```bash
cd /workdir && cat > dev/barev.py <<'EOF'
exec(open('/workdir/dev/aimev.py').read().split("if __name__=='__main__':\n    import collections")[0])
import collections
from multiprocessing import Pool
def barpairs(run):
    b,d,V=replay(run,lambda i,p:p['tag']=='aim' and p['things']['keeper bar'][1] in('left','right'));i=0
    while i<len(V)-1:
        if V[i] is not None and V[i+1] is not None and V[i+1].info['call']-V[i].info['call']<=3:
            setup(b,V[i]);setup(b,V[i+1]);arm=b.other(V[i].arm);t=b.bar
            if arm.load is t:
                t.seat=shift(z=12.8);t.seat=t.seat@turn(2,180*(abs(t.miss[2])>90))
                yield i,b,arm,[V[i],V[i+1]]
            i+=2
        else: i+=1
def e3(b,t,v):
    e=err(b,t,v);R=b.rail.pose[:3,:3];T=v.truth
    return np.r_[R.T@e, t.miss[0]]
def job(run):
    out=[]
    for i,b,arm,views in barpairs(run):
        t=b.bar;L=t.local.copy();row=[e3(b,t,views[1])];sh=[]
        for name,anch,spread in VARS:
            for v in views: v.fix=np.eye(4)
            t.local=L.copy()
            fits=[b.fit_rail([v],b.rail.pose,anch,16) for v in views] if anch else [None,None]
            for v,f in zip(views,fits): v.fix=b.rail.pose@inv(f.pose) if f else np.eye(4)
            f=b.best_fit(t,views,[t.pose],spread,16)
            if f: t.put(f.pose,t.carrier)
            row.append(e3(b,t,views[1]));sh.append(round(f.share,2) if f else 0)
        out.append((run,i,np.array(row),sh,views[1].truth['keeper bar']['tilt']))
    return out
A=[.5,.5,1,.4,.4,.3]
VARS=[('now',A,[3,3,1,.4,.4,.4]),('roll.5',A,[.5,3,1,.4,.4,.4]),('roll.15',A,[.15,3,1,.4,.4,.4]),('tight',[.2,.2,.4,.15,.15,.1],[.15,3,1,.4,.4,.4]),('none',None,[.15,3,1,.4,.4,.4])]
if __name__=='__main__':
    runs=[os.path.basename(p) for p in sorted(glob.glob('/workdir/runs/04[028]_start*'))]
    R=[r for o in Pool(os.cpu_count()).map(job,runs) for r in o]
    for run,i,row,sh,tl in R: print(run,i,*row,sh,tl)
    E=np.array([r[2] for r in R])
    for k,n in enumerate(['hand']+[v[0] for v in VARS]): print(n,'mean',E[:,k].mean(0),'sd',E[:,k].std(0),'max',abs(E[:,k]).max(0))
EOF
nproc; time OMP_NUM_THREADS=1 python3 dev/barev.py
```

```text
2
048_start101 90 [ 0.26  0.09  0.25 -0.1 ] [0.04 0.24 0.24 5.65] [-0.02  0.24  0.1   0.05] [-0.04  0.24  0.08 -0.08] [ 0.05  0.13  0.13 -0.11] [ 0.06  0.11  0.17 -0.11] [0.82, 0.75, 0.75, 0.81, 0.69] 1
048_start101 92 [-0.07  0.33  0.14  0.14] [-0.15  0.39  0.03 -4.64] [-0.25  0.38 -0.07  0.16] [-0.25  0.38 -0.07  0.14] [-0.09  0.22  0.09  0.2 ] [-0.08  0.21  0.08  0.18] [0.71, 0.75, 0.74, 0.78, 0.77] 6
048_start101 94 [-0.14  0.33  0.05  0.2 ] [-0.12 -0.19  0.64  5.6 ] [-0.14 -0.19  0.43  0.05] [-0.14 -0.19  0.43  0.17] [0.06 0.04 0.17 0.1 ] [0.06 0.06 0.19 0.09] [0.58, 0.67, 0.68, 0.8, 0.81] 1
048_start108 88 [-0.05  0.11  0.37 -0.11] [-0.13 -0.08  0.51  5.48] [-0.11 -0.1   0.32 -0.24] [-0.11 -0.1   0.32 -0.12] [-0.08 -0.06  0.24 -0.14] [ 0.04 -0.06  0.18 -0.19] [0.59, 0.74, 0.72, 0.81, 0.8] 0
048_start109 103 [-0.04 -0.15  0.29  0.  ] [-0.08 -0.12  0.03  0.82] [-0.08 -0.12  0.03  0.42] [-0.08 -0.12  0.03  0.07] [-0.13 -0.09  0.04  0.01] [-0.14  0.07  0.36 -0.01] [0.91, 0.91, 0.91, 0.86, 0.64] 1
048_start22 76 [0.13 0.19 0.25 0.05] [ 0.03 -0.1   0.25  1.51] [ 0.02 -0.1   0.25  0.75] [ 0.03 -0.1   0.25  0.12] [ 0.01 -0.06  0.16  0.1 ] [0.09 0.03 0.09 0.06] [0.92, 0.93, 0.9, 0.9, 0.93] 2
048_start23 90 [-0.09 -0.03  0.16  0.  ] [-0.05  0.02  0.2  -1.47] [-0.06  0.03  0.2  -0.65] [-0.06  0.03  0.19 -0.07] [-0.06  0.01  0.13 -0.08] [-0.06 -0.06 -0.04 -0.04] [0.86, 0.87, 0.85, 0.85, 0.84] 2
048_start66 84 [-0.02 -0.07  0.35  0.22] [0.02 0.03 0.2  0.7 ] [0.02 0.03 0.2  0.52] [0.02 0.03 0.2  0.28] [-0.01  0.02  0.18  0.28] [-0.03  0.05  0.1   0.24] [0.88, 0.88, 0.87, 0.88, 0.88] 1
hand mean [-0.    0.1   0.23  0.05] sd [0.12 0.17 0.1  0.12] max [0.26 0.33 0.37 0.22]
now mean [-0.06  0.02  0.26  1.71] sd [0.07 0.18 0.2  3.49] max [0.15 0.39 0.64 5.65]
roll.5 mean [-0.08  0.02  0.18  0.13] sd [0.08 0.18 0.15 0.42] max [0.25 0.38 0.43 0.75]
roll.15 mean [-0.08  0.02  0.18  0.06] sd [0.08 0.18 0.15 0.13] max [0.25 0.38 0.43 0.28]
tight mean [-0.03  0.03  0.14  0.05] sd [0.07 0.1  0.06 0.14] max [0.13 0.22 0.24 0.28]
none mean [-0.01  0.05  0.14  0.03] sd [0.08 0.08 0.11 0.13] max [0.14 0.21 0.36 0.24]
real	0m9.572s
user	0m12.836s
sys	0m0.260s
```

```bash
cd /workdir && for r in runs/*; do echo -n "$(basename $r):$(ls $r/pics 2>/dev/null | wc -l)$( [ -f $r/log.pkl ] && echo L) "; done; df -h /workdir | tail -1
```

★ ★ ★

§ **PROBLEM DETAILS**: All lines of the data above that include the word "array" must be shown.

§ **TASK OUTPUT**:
        out.append((run,i,np.array(row),sh,views[1].truth['keeper bar']['tilt']))
    E=np.array([r[2] for r in R])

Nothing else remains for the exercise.